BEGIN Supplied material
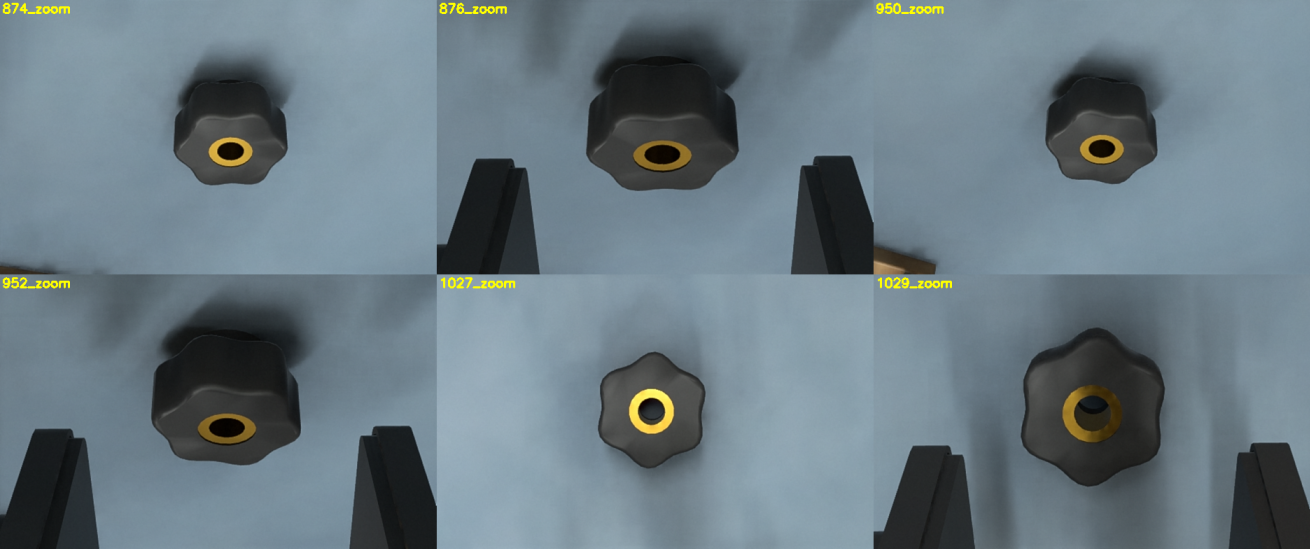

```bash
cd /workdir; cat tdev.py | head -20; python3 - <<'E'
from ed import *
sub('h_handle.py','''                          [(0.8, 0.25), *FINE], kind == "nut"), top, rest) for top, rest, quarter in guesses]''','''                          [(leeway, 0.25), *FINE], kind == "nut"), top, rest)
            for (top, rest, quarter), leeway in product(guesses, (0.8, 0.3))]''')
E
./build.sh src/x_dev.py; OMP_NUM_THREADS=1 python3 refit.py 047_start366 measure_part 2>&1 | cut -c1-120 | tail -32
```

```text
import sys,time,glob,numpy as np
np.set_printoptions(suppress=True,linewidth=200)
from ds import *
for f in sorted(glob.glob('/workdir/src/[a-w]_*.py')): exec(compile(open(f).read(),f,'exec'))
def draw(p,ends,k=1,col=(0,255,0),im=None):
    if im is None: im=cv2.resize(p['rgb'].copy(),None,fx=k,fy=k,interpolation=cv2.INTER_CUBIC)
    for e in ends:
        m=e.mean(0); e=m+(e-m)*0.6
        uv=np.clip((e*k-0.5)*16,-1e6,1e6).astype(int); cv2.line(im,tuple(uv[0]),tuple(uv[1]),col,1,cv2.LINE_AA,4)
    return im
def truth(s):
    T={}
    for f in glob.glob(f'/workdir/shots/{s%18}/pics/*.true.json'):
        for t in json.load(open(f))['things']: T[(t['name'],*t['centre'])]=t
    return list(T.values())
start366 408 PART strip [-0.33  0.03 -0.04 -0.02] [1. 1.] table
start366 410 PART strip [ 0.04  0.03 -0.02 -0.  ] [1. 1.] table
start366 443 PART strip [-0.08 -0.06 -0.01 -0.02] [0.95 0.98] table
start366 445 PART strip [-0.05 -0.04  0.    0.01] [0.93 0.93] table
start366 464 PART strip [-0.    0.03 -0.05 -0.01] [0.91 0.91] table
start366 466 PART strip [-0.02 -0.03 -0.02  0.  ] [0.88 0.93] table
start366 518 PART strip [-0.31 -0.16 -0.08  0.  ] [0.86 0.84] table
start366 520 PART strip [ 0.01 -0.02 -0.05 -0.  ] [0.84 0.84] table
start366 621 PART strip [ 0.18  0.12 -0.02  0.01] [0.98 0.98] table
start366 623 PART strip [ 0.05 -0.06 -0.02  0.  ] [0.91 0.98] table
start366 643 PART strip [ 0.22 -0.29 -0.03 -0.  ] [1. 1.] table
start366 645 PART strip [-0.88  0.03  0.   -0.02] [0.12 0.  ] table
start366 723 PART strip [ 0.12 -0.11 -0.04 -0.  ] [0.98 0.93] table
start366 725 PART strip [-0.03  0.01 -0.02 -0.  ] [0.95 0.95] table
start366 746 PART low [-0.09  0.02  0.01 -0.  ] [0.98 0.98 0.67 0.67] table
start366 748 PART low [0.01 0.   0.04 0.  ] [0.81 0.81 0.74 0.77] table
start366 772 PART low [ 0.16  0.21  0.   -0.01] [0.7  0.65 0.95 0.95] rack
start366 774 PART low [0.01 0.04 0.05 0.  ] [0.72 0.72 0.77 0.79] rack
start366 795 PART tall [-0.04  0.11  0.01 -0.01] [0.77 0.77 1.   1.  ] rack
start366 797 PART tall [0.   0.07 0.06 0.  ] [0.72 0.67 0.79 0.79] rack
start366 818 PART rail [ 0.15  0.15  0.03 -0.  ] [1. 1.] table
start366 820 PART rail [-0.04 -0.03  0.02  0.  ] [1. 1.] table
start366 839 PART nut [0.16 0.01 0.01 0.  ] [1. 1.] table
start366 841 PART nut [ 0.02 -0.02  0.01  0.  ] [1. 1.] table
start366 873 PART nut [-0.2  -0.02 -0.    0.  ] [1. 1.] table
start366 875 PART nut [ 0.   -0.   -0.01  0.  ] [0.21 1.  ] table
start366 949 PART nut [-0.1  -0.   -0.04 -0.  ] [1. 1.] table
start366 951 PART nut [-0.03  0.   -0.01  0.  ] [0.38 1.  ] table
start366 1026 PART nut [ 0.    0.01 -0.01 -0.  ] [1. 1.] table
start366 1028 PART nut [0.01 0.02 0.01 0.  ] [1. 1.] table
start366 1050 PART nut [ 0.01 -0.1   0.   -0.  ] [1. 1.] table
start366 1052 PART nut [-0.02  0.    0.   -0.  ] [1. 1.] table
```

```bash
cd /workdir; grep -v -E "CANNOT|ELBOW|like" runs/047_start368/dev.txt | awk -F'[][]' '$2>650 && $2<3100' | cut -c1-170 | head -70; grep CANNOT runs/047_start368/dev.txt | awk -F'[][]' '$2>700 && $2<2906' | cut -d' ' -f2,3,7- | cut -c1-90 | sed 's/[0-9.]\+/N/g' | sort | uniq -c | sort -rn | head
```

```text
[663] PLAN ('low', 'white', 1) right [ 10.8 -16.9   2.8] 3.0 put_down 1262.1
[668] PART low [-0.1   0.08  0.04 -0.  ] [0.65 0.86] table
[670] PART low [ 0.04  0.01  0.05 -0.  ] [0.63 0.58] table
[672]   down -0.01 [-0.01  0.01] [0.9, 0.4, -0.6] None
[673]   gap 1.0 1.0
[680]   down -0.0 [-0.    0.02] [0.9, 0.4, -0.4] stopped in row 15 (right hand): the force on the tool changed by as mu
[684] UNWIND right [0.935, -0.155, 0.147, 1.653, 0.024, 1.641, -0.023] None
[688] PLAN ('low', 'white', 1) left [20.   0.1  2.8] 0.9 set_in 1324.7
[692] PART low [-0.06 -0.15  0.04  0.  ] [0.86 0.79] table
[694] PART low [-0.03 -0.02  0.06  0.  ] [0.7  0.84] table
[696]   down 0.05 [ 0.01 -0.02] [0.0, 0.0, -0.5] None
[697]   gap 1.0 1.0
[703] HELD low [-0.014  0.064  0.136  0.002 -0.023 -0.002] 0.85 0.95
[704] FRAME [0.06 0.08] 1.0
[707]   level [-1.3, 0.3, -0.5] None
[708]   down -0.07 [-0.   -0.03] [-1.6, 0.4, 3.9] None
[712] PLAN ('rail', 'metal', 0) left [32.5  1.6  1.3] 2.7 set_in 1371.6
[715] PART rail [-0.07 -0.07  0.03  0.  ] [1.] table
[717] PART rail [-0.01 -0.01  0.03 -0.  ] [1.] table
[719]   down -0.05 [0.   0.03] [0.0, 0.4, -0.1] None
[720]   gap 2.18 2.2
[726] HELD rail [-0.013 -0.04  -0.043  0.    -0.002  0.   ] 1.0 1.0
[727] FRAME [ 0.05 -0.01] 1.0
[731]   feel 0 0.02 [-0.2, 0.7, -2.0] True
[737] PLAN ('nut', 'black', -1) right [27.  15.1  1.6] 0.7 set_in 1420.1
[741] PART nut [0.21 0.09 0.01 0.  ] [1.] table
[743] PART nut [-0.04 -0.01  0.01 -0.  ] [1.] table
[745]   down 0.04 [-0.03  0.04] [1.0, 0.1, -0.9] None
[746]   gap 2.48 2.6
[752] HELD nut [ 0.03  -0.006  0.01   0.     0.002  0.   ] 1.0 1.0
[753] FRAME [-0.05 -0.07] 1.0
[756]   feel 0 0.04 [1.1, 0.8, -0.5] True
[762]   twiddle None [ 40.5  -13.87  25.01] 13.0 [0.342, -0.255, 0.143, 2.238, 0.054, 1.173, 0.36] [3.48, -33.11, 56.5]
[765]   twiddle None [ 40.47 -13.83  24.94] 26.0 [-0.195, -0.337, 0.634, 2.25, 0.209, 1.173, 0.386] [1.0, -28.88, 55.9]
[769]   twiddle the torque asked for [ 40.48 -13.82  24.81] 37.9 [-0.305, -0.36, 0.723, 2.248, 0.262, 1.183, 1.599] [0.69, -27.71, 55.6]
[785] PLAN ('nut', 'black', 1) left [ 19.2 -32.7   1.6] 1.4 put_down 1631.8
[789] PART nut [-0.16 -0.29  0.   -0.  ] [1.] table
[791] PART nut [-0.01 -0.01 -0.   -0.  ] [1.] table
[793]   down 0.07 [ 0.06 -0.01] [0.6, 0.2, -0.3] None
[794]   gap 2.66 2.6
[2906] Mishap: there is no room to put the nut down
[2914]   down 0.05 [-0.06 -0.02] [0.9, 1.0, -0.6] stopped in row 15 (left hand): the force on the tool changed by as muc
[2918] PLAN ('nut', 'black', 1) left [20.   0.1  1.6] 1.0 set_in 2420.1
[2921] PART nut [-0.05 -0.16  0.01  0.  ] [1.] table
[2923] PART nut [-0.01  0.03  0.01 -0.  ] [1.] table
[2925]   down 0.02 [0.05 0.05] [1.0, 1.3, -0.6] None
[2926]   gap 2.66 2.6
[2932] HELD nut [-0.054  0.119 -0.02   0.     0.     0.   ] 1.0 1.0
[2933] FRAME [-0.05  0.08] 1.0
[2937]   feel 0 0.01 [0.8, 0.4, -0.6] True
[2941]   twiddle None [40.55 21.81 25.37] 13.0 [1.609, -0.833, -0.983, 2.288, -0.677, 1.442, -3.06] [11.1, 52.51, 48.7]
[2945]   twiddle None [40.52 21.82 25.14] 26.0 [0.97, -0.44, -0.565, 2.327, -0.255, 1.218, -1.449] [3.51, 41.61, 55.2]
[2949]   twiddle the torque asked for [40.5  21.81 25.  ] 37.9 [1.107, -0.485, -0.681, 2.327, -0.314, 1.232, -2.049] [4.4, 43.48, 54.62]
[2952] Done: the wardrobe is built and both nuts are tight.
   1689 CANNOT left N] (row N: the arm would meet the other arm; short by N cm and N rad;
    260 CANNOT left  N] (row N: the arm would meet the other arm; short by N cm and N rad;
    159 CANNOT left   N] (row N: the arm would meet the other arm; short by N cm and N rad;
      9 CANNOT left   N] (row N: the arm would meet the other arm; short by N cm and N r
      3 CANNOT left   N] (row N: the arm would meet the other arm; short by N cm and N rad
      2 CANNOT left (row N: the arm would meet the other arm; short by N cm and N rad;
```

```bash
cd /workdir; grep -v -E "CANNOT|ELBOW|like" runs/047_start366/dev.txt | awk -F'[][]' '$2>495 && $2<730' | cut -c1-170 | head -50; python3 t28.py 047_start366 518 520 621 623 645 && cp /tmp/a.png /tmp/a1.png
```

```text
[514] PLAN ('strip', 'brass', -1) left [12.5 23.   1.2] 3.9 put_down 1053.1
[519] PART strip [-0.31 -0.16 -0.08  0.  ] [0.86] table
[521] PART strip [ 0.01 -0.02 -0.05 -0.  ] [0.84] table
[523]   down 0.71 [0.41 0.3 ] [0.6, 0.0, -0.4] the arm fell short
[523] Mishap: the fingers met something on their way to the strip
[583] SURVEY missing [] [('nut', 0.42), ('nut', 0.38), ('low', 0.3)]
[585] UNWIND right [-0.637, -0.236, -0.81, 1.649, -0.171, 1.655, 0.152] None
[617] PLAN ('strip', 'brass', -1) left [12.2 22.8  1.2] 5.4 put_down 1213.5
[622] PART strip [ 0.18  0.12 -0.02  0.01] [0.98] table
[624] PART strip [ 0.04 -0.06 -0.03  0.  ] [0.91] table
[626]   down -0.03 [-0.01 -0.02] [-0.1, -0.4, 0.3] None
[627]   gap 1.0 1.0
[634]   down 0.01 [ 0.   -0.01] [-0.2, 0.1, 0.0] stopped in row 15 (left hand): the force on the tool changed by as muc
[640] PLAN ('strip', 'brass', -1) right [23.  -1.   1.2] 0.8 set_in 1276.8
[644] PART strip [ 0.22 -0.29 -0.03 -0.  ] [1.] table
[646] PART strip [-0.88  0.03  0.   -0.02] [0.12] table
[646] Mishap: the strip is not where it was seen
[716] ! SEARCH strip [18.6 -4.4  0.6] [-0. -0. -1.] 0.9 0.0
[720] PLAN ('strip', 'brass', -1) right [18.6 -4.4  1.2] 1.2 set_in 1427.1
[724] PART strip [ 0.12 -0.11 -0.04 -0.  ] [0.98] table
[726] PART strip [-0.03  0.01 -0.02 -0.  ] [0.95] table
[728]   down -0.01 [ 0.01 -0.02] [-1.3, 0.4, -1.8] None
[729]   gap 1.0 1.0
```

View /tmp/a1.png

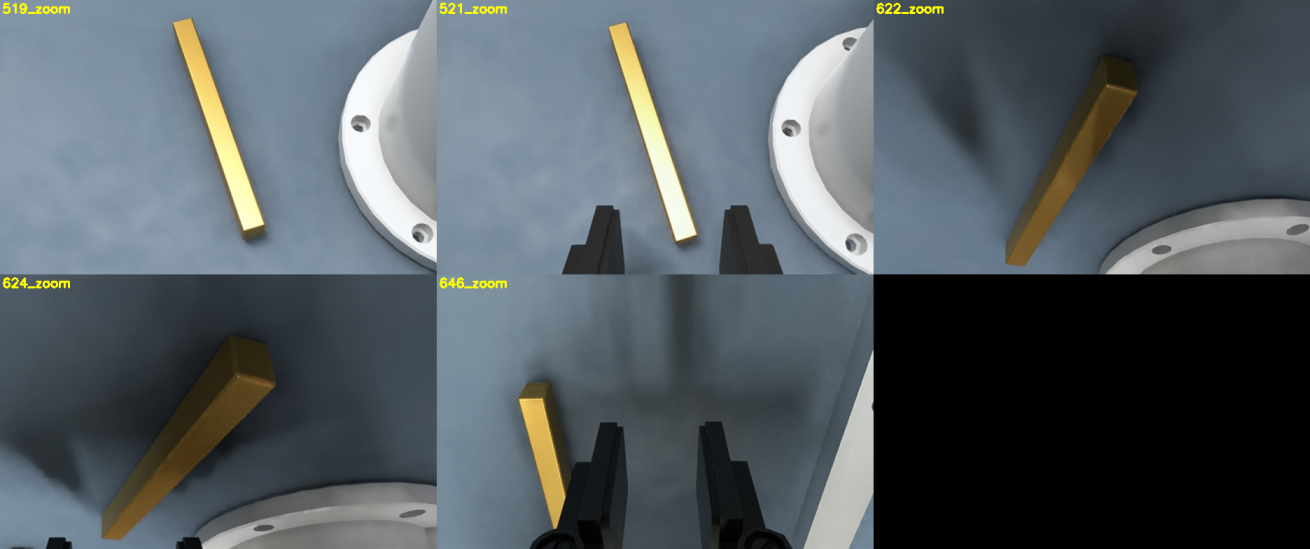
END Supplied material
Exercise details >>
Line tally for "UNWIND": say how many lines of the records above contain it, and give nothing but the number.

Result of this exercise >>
2